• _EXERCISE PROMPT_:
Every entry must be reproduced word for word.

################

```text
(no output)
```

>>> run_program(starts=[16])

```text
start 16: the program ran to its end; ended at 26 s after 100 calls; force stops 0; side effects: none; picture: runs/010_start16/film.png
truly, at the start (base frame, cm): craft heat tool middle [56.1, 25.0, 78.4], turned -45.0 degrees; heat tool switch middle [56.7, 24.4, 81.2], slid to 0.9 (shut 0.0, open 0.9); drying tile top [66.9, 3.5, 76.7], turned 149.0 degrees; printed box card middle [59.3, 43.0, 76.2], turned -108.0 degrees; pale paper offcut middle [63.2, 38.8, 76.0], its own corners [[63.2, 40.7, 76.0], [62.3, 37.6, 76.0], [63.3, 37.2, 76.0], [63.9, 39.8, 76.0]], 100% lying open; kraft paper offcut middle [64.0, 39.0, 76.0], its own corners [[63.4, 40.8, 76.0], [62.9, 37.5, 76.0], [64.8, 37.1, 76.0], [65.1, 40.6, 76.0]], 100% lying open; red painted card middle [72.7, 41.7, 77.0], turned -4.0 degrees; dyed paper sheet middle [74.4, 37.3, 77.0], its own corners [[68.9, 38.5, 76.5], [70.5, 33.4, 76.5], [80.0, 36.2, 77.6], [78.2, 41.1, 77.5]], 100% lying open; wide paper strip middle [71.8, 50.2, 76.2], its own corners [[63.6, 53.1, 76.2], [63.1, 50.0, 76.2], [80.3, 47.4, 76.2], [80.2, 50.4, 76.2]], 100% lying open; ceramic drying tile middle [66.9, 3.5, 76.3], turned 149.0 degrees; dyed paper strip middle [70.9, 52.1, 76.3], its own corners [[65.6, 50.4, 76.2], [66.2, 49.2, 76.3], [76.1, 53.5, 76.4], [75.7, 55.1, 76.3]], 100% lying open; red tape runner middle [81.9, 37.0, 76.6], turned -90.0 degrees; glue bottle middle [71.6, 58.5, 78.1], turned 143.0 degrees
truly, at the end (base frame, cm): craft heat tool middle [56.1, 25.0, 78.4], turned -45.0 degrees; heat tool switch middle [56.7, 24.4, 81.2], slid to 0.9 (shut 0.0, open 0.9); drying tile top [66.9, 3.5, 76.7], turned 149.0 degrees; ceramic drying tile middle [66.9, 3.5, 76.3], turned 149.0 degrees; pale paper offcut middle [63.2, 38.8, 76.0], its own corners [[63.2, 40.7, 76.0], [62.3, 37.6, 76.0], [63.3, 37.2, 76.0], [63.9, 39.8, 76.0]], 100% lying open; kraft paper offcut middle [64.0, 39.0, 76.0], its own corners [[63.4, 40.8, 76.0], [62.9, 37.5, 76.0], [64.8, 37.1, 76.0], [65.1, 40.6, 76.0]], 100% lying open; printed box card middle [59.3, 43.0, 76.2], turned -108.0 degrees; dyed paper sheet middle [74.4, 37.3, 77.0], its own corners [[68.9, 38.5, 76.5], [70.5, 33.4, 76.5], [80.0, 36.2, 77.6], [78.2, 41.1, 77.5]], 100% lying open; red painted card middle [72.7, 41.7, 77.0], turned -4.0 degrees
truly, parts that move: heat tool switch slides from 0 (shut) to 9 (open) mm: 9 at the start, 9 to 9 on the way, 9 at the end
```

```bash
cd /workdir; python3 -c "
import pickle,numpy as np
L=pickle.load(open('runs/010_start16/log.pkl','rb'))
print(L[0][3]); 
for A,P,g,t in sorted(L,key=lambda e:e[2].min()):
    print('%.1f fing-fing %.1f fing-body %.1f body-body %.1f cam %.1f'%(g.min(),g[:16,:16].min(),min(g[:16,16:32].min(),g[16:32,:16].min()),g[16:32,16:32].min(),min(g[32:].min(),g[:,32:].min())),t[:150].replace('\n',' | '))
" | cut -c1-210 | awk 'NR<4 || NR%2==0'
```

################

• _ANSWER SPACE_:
```text
(no output)
```

>>> run_program(starts=[16])

```text
start 16: the program ran to its end; ended at 26 s after 100 calls; force stops 0; side effects: none; picture: runs/010_start16/film.png
truly, at the start (base frame, cm): craft heat tool middle [56.1, 25.0, 78.4], turned -45.0 degrees; heat tool switch middle [56.7, 24.4, 81.2], slid to 0.9 (shut 0.0, open 0.9); drying tile top [66.9, 3.5, 76.7], turned 149.0 degrees; printed box card middle [59.3, 43.0, 76.2], turned -108.0 degrees; pale paper offcut middle [63.2, 38.8, 76.0], its own corners [[63.2, 40.7, 76.0], [62.3, 37.6, 76.0], [63.3, 37.2, 76.0], [63.9, 39.8, 76.0]], 100% lying open; kraft paper offcut middle [64.0, 39.0, 76.0], its own corners [[63.4, 40.8, 76.0], [62.9, 37.5, 76.0], [64.8, 37.1, 76.0], [65.1, 40.6, 76.0]], 100% lying open; red painted card middle [72.7, 41.7, 77.0], turned -4.0 degrees; dyed paper sheet middle [74.4, 37.3, 77.0], its own corners [[68.9, 38.5, 76.5], [70.5, 33.4, 76.5], [80.0, 36.2, 77.6], [78.2, 41.1, 77.5]], 100% lying open; wide paper strip middle [71.8, 50.2, 76.2], its own corners [[63.6, 53.1, 76.2], [63.1, 50.0, 76.2], [80.3, 47.4, 76.2], [80.2, 50.4, 76.2]], 100% lying open; ceramic drying tile middle [66.9, 3.5, 76.3], turned 149.0 degrees; dyed paper strip middle [70.9, 52.1, 76.3], its own corners [[65.6, 50.4, 76.2], [66.2, 49.2, 76.3], [76.1, 53.5, 76.4], [75.7, 55.1, 76.3]], 100% lying open; red tape runner middle [81.9, 37.0, 76.6], turned -90.0 degrees; glue bottle middle [71.6, 58.5, 78.1], turned 143.0 degrees
truly, at the end (base frame, cm): craft heat tool middle [56.1, 25.0, 78.4], turned -45.0 degrees; heat tool switch middle [56.7, 24.4, 81.2], slid to 0.9 (shut 0.0, open 0.9); drying tile top [66.9, 3.5, 76.7], turned 149.0 degrees; ceramic drying tile middle [66.9, 3.5, 76.3], turned 149.0 degrees; pale paper offcut middle [63.2, 38.8, 76.0], its own corners [[63.2, 40.7, 76.0], [62.3, 37.6, 76.0], [63.3, 37.2, 76.0], [63.9, 39.8, 76.0]], 100% lying open; kraft paper offcut middle [64.0, 39.0, 76.0], its own corners [[63.4, 40.8, 76.0], [62.9, 37.5, 76.0], [64.8, 37.1, 76.0], [65.1, 40.6, 76.0]], 100% lying open; printed box card middle [59.3, 43.0, 76.2], turned -108.0 degrees; dyed paper sheet middle [74.4, 37.3, 77.0], its own corners [[68.9, 38.5, 76.5], [70.5, 33.4, 76.5], [80.0, 36.2, 77.6], [78.2, 41.1, 77.5]], 100% lying open; red painted card middle [72.7, 41.7, 77.0], turned -4.0 degrees
truly, parts that move: heat tool switch slides from 0 (shut) to 9 (open) mm: 9 at the start, 9 to 9 on the way, 9 at the end
```

```bash
cd /workdir; python3 -c "
import pickle,numpy as np
L=pickle.load(open('runs/010_start16/log.pkl','rb'))
print(L[0][3]); 
for A,P,g,t in sorted(L,key=lambda e:e[2].min()):
    print('%.1f fing-fing %.1f fing-body %.1f body-body %.1f cam %.1f'%(g.min(),g[:16,:16].min(),min(g[:16,16:32].min(),g[16:32,:16].min()),g[16:32,16:32].min(),min(g[32:].min(),g[:,32:].min())),t[:150].replace('\n',' | '))
" | cut -c1-210 | awk 'NR<4 || NR%2==0'
```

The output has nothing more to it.